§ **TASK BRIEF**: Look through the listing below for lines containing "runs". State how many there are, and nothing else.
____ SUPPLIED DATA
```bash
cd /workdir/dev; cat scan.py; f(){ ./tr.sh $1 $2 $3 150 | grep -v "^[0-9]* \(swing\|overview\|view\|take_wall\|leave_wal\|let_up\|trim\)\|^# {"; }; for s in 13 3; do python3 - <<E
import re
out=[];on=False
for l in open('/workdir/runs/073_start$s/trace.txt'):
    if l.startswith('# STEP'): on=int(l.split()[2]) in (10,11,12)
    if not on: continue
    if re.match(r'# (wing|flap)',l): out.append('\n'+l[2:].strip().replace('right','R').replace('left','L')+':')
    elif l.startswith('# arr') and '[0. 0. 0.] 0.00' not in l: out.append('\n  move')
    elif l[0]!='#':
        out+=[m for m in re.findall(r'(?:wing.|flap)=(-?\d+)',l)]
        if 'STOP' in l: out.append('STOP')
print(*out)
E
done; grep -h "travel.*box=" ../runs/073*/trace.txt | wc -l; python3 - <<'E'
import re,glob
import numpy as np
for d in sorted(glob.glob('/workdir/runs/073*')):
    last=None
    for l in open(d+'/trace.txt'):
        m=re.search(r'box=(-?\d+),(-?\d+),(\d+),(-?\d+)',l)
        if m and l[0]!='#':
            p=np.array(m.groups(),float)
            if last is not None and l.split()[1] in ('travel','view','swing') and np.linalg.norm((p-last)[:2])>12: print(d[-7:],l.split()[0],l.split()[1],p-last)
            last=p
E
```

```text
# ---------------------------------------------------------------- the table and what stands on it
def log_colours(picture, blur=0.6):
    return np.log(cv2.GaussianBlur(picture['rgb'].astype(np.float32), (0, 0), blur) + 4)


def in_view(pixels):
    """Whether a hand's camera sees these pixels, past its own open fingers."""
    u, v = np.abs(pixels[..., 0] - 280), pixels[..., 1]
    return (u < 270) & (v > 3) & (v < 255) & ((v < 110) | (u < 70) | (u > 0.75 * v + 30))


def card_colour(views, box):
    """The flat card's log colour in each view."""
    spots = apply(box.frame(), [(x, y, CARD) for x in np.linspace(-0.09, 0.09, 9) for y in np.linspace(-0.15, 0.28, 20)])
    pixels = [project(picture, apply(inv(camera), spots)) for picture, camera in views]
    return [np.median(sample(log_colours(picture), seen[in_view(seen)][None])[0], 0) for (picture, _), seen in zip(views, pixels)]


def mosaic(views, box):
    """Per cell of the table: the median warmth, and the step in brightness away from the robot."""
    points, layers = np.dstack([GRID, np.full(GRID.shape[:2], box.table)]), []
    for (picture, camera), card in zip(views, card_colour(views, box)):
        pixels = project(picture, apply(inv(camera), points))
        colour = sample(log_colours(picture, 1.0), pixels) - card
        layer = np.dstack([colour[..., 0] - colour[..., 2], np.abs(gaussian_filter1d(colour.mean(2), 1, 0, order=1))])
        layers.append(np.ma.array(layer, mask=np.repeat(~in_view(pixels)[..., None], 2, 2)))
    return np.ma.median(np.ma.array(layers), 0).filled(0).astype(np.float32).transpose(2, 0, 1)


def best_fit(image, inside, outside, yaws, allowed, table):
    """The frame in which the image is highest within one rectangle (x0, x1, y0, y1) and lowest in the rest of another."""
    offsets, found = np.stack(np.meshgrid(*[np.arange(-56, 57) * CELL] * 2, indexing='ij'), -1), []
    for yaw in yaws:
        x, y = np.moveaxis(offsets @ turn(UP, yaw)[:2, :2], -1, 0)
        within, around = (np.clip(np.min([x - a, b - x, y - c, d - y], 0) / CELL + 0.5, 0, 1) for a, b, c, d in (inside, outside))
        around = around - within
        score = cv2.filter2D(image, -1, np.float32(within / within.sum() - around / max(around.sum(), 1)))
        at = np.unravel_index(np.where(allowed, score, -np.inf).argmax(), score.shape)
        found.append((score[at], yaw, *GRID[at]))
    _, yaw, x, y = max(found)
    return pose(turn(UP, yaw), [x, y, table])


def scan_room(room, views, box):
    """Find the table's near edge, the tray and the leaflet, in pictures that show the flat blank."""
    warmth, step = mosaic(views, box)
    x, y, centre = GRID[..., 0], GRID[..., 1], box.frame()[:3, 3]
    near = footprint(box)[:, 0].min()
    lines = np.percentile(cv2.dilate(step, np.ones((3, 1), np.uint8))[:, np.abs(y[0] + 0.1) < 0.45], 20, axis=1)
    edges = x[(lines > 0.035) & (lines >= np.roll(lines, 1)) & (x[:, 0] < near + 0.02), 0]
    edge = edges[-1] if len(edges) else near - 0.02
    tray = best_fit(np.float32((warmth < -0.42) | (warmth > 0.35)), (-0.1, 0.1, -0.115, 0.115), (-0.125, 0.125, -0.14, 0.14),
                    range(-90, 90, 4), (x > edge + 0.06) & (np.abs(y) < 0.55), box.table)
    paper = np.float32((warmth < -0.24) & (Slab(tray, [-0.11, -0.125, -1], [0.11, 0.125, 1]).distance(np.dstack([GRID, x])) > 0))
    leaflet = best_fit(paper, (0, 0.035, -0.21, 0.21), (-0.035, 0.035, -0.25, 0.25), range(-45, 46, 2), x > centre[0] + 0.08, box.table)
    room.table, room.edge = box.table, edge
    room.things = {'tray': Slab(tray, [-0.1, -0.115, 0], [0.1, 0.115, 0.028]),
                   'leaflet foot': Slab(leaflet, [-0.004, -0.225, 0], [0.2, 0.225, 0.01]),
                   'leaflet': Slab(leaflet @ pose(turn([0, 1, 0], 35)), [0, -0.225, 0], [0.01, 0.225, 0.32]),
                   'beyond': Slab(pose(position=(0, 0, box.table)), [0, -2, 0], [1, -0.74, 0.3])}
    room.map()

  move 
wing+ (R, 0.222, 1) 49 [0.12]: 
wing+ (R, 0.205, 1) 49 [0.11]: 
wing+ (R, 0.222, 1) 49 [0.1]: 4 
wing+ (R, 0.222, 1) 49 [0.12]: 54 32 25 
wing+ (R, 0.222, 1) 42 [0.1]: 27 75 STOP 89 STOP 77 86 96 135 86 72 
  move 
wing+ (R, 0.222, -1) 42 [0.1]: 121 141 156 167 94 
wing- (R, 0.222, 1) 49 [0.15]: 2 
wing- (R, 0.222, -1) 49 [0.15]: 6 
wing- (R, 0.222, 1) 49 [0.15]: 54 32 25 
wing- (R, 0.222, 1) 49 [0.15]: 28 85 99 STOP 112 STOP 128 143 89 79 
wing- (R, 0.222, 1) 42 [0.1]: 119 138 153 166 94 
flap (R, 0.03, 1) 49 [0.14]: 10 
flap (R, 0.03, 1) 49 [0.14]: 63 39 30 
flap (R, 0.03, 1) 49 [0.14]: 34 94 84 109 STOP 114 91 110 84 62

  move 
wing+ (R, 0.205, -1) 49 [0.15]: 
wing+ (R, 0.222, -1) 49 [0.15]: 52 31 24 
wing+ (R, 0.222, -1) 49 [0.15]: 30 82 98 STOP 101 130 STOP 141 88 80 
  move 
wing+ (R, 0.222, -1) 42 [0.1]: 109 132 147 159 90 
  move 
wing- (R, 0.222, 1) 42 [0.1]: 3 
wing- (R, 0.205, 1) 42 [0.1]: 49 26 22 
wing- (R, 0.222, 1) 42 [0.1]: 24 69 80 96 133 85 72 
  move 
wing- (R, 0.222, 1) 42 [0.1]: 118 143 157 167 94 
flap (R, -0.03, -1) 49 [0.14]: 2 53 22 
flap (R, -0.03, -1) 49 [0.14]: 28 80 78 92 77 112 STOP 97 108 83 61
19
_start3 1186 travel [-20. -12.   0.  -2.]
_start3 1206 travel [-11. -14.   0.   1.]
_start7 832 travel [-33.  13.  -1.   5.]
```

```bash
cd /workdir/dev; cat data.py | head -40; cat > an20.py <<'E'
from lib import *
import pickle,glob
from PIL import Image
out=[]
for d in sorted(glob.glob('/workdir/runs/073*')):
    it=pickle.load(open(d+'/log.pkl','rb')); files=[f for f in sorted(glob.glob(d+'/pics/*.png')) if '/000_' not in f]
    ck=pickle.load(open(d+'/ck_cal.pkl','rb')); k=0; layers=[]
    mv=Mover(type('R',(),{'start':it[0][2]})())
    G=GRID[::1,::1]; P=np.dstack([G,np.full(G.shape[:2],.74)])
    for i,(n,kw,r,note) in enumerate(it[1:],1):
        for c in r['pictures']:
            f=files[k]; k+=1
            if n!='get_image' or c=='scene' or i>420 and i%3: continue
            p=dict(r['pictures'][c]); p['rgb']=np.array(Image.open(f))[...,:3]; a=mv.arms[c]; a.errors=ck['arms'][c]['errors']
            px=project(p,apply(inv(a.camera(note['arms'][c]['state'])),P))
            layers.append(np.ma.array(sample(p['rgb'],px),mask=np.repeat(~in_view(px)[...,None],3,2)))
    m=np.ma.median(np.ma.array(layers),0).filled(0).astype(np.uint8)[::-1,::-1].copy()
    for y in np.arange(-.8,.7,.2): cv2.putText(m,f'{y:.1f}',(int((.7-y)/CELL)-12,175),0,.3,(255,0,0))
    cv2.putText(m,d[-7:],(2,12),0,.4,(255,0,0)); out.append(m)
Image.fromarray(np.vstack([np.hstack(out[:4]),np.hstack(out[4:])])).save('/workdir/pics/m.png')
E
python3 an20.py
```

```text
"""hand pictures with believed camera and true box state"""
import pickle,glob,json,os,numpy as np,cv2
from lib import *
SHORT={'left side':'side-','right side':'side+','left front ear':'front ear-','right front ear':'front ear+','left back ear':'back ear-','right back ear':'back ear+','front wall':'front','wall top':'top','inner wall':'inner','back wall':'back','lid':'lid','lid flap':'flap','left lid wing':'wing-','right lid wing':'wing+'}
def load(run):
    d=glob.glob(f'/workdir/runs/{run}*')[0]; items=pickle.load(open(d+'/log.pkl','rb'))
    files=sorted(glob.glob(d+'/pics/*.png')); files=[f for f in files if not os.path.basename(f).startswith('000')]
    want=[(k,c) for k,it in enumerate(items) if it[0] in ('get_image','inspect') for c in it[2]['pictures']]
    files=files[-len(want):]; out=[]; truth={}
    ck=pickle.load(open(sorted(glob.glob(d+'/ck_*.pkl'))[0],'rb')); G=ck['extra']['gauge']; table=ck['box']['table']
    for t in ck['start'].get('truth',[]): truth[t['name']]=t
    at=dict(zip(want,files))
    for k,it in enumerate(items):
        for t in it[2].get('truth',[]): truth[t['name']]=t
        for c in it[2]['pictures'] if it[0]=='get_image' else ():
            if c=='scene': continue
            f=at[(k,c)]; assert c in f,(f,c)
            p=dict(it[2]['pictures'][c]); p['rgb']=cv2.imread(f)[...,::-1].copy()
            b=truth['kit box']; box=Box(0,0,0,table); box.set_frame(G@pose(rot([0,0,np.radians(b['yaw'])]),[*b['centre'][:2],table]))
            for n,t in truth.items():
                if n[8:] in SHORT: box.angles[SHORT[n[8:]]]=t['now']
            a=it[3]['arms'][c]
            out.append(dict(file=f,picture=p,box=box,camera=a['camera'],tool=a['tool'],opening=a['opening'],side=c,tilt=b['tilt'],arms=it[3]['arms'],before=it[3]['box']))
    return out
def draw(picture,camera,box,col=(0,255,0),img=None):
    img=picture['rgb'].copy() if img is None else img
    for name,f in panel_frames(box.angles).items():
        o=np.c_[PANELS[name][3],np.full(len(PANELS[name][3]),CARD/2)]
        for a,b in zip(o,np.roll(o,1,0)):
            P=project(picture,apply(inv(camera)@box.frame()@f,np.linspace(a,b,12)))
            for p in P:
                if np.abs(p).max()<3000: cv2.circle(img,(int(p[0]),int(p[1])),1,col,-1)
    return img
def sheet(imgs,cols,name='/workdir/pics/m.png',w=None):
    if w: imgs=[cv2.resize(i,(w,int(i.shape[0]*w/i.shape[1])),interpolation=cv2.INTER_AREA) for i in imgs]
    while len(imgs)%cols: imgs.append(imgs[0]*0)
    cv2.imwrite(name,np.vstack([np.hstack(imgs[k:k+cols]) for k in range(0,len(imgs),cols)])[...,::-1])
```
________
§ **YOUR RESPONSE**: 5